It is inside our Madison home, in the piano (or pie-ana as my Mom would say) room where I feel the presence of my Mom. There the sun shines through the large windows and dances off the hardwood floors casting a golden hue on the surroundings. She would have loved the look and color of the room, the view to the flowers outside, and the fact that everything is neat and orderly. Then, much like I did as a boy back home, I sit on the little stool, my ‘sitting post’ as Mom used to call it, and dial up an old family friend or an aunt and chat, secretly wishing that mom could be listening in like on that party line we had when I was a kid.
I have, in my heart and mind, been saying good bye to my parents’ home for some time now. Last fall I had the chance to go to my folks’ place, walk through it, and gather some personal items. I only took things that had memories attached to them. On the top of my list of things I didn’t want to leave without were the ‘garden shoes’ worn by my Mom for those fast in-and-out trips such as placing clothes on the line, or grabbing a cucumber or a few tomatoes from the garden. Since we never wore shoes in the house, they were always placed alongside my Dad’s work shoes in the back entry. I searched high and low for the shoes, and felt somehow they must have been discarded. Finally in the last minutes as James and I removed piles of boxes and everything else from a portion of the garage did I locate her garden shoes. My Dad’s shoes were found off to the side. Now, both pairs sit alongside some flowers inside our home in Madison.
I have been continually filled with reminiscence since that visit. On the day my Dad passed away in the family home I thought of Mom and all the cups of coffee that we had shared over the years. It was a long horrible day of hour-by-hour waiting. My Mom would have had the kitchen organized, and she would not have forgotten that it is the little things like a hot cup of joe that help get people through the rough times. On the day my Father died, though, not one pot of coffee was made or offered.

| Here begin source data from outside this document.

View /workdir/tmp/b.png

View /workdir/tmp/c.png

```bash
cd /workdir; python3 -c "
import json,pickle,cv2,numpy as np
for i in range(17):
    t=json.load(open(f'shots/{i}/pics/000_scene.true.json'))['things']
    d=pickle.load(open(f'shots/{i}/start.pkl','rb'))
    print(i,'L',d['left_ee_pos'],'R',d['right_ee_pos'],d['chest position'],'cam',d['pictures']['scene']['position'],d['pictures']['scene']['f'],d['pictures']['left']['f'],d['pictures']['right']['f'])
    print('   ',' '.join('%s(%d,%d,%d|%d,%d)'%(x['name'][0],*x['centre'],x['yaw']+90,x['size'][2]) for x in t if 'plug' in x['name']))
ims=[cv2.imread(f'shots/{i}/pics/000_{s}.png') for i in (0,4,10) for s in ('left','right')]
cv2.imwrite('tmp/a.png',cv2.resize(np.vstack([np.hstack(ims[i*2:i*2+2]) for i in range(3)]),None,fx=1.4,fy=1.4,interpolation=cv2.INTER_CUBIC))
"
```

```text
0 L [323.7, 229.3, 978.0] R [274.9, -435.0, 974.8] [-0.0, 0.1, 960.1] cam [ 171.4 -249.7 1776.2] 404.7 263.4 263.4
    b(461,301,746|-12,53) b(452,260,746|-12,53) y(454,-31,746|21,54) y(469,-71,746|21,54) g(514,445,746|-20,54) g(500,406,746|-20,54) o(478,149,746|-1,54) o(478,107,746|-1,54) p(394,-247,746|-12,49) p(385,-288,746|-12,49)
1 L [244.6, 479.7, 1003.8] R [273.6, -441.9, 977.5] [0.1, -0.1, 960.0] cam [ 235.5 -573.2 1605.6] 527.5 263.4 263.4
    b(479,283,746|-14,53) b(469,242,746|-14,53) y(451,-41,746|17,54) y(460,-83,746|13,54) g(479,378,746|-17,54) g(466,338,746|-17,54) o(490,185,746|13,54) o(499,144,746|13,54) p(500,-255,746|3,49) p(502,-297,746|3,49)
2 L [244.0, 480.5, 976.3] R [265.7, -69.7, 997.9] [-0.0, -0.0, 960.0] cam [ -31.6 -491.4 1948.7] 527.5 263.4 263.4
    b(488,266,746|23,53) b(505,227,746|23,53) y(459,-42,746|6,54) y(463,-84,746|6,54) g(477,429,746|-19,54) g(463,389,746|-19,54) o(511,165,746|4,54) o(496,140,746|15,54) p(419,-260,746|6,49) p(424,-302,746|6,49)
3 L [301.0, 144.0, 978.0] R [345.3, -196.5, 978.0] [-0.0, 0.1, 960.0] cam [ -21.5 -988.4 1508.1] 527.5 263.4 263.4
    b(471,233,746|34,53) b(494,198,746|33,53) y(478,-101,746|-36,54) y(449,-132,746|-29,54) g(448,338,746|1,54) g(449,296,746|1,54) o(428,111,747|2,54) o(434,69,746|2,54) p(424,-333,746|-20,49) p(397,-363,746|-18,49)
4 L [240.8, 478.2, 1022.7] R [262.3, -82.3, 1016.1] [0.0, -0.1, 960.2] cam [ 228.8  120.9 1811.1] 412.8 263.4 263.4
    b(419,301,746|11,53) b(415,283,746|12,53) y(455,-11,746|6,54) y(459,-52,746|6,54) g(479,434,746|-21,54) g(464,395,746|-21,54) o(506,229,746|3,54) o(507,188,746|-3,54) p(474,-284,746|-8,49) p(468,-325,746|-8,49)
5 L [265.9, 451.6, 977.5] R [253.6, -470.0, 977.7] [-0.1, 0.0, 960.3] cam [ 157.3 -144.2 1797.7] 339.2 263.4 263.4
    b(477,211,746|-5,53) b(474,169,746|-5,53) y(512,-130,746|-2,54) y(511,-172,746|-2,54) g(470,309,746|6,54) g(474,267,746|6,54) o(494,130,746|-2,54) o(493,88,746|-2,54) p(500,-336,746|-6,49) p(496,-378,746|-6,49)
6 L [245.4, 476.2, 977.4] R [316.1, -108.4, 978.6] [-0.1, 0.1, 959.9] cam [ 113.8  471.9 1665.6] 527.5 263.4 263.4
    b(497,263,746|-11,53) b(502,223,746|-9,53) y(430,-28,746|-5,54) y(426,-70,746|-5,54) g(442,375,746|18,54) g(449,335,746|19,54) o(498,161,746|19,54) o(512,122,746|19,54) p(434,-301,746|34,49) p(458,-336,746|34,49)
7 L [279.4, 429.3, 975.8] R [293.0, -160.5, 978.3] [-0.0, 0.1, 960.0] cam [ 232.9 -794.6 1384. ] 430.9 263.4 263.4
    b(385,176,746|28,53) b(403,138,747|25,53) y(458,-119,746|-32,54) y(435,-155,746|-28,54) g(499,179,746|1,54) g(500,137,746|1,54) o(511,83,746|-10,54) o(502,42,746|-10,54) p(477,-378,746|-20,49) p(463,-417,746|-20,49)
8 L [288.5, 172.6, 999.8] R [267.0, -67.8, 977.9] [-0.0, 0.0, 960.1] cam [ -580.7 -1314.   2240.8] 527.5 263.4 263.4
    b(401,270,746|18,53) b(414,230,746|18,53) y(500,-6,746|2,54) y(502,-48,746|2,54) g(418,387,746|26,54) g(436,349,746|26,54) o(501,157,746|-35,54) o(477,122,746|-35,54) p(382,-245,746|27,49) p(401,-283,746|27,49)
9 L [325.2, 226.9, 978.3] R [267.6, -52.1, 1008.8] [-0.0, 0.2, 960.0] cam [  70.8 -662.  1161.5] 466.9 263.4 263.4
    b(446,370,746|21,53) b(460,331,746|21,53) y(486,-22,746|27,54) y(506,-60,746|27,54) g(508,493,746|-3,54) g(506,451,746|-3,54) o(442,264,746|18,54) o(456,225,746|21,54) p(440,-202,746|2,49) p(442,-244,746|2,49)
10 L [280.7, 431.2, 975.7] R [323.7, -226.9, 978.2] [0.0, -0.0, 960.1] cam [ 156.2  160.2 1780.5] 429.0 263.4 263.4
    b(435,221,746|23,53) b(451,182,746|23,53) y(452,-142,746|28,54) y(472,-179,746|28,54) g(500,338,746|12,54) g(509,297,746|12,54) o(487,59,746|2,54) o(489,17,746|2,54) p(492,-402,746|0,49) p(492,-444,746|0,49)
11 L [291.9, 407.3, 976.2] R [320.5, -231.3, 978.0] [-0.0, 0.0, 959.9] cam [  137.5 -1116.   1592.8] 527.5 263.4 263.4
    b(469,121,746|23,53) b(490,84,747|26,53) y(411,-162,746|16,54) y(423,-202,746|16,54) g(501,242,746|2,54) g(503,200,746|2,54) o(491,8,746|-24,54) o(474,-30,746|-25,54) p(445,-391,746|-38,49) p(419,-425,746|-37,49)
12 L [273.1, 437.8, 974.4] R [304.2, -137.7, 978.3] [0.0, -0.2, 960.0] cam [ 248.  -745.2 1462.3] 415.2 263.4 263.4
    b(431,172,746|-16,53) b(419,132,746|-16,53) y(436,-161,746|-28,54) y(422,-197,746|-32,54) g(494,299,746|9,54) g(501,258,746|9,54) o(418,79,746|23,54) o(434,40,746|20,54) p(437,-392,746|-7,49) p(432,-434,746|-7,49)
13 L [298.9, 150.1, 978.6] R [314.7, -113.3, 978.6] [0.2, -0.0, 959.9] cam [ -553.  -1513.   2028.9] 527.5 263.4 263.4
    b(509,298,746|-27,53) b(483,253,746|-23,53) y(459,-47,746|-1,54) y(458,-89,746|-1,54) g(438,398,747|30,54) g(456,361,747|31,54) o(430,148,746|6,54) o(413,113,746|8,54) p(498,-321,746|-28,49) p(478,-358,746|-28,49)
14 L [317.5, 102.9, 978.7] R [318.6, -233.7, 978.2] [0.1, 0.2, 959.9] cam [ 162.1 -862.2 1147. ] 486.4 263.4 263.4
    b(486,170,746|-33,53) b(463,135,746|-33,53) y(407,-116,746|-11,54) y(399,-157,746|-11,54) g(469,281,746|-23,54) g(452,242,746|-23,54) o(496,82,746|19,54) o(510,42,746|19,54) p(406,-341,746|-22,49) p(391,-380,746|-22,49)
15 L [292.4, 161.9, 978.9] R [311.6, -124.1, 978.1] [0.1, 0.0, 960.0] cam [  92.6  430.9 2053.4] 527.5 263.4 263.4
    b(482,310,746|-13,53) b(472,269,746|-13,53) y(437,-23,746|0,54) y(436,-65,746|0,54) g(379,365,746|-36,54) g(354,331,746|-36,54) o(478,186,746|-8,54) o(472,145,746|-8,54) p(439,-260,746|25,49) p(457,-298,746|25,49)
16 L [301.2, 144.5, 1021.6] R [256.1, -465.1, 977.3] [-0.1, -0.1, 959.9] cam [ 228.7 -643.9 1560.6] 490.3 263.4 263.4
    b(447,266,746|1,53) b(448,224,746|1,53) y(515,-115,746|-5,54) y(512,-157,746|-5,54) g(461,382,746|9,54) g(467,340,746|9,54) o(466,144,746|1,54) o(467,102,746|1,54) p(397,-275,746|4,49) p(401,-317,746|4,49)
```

As I sat alongside my Dad that afternoon, I realized that there was a real transformation taking place. Our home as I had known it all my life was slipping away; slowly, all that was left of the place where I learned my core values, where my parents showered us kids with love, all that was left of the place that day was a house. With the passing of my Father, the life slipped out of that home.
That is the type of thing I am talking about when I say a house may be sold, but not the home. While Mom always wanted a larger house to live in, there is no way she could have created a more loving environment for us to grow up. I have to hope that whoever should purchase this house at the upcoming auction will breathe a new beginning in to that wonderful old building, and that they will seek to make it a true and genuine home, just like my Mom and Dad did.
It is by embracing the memories of the past and folding them into the present that makes for a continuation of home life—then and now. I will gladly share some of these stories with the new owners, should they care to hear them.
The house where I grew up will be sold, and there are reasons for a tear or two. But the spirit of home that resided in that now empty house remains within me. It guides me on my way, just as it has anchored me in the past.
In my beginning is my end. In succession
Houses rise and fall, crumble, are extended,
Are removed, destroyed, restored, or in their place
Is an open field, or a factory, or a by-pass.
Old stone to new building, old timber to new fires
Old fires to ashes, and ashes to the earth
Which is already flesh, fur, and faeces,
Bone of man and beast, cornstalk and leaf.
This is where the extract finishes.